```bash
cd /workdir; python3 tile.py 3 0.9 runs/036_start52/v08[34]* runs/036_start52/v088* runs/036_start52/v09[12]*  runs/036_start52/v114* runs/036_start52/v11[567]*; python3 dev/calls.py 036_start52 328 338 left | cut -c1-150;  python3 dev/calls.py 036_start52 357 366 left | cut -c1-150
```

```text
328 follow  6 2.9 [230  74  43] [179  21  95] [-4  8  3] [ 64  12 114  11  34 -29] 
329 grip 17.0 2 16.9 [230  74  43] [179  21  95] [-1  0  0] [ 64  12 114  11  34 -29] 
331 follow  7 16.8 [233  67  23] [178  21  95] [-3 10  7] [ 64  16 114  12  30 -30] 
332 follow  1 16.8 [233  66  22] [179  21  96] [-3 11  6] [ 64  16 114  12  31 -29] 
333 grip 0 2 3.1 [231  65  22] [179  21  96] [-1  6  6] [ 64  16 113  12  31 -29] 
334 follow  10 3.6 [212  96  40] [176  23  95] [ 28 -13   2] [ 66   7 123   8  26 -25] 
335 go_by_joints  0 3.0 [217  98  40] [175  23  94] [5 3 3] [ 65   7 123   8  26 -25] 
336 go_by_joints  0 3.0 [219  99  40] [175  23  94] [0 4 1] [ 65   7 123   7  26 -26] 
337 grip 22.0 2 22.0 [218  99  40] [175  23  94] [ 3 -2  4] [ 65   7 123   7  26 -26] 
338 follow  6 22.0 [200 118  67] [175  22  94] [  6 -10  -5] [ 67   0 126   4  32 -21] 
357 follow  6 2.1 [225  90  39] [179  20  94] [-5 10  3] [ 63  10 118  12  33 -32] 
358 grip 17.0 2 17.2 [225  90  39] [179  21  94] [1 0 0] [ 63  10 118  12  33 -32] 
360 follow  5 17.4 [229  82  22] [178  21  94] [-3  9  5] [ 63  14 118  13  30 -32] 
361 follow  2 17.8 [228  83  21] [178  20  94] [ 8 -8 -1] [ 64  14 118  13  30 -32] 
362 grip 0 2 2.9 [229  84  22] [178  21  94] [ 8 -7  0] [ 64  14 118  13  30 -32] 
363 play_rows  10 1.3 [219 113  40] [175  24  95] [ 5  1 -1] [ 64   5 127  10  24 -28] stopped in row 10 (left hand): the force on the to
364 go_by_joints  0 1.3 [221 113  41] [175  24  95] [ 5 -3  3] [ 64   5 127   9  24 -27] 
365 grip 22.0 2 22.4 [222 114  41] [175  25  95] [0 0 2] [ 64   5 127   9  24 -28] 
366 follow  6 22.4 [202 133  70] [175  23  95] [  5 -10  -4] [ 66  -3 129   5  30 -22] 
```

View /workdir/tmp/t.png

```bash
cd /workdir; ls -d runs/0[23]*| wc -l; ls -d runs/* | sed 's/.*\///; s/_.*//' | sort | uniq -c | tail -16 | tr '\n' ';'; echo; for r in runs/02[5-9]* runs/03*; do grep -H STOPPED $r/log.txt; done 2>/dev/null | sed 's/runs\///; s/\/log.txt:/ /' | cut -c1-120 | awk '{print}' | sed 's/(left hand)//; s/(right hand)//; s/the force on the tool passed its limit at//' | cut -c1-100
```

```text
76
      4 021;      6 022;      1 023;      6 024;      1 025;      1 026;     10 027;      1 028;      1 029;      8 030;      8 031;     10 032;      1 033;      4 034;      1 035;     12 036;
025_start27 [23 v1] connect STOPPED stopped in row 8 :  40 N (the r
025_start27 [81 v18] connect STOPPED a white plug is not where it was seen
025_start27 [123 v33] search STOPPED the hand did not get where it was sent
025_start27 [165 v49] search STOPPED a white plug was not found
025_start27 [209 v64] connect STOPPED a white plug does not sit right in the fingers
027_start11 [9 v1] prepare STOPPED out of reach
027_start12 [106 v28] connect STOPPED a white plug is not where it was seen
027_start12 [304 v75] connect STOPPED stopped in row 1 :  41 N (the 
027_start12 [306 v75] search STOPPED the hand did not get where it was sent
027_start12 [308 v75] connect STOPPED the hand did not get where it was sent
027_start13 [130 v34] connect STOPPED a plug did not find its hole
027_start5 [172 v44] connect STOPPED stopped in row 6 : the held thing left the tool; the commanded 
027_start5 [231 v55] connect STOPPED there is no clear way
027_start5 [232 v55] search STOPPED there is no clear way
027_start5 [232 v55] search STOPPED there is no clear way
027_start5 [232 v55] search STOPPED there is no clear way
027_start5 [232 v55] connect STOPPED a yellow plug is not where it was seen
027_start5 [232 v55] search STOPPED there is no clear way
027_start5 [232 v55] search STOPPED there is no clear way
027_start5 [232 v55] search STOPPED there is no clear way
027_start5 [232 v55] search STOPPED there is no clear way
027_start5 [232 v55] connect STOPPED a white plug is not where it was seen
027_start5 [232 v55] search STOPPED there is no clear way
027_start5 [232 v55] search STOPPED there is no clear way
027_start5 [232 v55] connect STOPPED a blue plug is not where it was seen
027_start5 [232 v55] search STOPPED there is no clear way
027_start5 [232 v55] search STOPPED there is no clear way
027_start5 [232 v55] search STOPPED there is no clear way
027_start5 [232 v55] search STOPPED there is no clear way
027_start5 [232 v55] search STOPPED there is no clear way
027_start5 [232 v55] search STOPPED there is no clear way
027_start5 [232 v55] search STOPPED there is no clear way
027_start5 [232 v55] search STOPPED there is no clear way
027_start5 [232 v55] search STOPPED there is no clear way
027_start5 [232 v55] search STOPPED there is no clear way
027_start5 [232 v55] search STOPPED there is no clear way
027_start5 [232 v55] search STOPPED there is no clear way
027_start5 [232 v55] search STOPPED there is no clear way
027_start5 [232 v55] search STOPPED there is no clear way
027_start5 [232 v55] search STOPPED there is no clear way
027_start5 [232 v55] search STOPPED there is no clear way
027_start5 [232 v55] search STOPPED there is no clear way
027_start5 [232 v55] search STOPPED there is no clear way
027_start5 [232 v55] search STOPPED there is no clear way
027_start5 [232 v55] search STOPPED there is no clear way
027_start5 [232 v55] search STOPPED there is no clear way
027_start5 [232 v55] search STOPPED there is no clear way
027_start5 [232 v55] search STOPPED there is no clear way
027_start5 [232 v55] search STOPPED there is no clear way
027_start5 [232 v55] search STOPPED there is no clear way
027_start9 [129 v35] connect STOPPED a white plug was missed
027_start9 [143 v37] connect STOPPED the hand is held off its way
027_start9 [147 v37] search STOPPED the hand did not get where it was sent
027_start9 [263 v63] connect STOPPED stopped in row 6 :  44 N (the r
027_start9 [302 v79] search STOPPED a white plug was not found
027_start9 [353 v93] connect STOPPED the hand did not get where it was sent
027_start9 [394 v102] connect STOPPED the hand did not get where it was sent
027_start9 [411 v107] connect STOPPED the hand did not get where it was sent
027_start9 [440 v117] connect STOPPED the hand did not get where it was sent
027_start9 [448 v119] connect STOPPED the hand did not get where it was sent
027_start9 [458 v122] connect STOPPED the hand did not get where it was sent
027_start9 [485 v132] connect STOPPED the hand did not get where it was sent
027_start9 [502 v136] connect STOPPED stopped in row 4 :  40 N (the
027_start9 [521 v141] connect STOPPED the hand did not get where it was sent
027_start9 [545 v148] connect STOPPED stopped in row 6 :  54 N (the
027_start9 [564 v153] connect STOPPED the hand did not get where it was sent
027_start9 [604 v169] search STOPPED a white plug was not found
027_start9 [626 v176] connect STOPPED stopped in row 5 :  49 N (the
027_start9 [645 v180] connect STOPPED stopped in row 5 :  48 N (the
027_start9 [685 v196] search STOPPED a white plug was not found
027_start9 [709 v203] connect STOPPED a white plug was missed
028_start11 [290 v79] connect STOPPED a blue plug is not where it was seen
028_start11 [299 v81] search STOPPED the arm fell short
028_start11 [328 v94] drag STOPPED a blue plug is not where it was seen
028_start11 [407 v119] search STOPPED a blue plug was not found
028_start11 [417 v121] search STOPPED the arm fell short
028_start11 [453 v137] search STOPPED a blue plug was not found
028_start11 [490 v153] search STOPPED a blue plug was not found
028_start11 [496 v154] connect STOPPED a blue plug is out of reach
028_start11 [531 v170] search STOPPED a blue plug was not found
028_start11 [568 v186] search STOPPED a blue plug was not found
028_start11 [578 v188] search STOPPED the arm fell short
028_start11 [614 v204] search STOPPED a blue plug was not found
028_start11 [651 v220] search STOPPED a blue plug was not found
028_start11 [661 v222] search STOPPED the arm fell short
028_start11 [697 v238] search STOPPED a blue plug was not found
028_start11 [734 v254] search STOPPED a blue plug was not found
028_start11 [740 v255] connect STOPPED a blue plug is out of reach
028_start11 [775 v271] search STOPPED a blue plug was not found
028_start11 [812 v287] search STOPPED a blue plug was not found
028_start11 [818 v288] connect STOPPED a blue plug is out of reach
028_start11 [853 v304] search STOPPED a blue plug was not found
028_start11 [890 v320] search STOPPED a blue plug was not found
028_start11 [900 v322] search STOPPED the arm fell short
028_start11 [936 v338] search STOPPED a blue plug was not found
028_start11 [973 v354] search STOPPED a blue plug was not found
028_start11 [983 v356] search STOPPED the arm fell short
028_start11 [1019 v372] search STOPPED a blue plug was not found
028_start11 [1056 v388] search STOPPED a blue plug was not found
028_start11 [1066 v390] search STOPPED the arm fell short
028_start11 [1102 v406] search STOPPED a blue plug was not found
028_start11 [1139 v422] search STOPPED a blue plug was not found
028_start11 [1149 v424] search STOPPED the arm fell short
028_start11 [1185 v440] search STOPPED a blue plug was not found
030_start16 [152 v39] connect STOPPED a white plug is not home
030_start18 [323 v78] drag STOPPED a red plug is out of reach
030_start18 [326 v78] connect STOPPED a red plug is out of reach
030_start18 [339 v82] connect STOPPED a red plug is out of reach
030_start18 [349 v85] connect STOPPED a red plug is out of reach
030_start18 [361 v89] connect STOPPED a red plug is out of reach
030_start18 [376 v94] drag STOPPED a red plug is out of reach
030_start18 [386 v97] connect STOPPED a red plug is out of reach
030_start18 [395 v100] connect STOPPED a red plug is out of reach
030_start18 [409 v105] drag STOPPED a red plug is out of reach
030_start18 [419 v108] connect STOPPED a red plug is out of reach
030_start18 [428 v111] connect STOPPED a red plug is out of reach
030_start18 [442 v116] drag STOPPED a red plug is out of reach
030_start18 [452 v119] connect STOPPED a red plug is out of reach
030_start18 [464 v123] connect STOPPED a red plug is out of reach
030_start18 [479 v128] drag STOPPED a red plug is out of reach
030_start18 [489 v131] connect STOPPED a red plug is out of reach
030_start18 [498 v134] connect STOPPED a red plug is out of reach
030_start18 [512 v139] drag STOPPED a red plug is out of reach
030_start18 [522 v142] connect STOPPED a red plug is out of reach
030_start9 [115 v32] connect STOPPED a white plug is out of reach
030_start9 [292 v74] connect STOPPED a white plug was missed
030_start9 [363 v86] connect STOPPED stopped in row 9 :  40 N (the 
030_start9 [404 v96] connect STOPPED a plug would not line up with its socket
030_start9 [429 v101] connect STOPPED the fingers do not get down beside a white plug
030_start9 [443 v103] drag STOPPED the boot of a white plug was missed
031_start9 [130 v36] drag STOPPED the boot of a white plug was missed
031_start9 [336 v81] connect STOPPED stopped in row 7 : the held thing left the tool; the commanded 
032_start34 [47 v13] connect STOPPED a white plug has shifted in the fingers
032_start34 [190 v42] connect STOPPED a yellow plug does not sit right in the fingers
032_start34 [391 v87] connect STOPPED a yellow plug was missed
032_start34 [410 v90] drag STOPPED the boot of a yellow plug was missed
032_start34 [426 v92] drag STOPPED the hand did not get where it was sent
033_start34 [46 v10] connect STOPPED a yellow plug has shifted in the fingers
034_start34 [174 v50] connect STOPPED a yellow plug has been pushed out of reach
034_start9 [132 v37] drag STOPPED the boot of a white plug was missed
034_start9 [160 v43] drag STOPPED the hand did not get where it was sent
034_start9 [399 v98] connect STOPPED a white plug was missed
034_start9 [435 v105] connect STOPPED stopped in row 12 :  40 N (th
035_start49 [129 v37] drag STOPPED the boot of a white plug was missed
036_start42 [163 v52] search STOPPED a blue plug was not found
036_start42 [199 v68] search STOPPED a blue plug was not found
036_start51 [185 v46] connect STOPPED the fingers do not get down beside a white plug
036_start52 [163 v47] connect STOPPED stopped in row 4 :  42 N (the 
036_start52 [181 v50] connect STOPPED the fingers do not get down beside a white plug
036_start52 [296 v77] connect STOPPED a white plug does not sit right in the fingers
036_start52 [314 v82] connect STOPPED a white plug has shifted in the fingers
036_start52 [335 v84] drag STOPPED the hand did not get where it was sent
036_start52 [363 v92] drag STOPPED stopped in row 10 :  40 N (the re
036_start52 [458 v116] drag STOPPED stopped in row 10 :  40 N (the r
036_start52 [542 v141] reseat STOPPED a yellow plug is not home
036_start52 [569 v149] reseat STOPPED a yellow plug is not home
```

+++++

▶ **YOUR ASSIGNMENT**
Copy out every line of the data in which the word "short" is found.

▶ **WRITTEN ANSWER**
028_start11 [299 v81] search STOPPED the arm fell short
028_start11 [417 v121] search STOPPED the arm fell short
028_start11 [578 v188] search STOPPED the arm fell short
028_start11 [661 v222] search STOPPED the arm fell short
028_start11 [900 v322] search STOPPED the arm fell short
028_start11 [983 v356] search STOPPED the arm fell short
028_start11 [1066 v390] search STOPPED the arm fell short
028_start11 [1149 v424] search STOPPED the arm fell short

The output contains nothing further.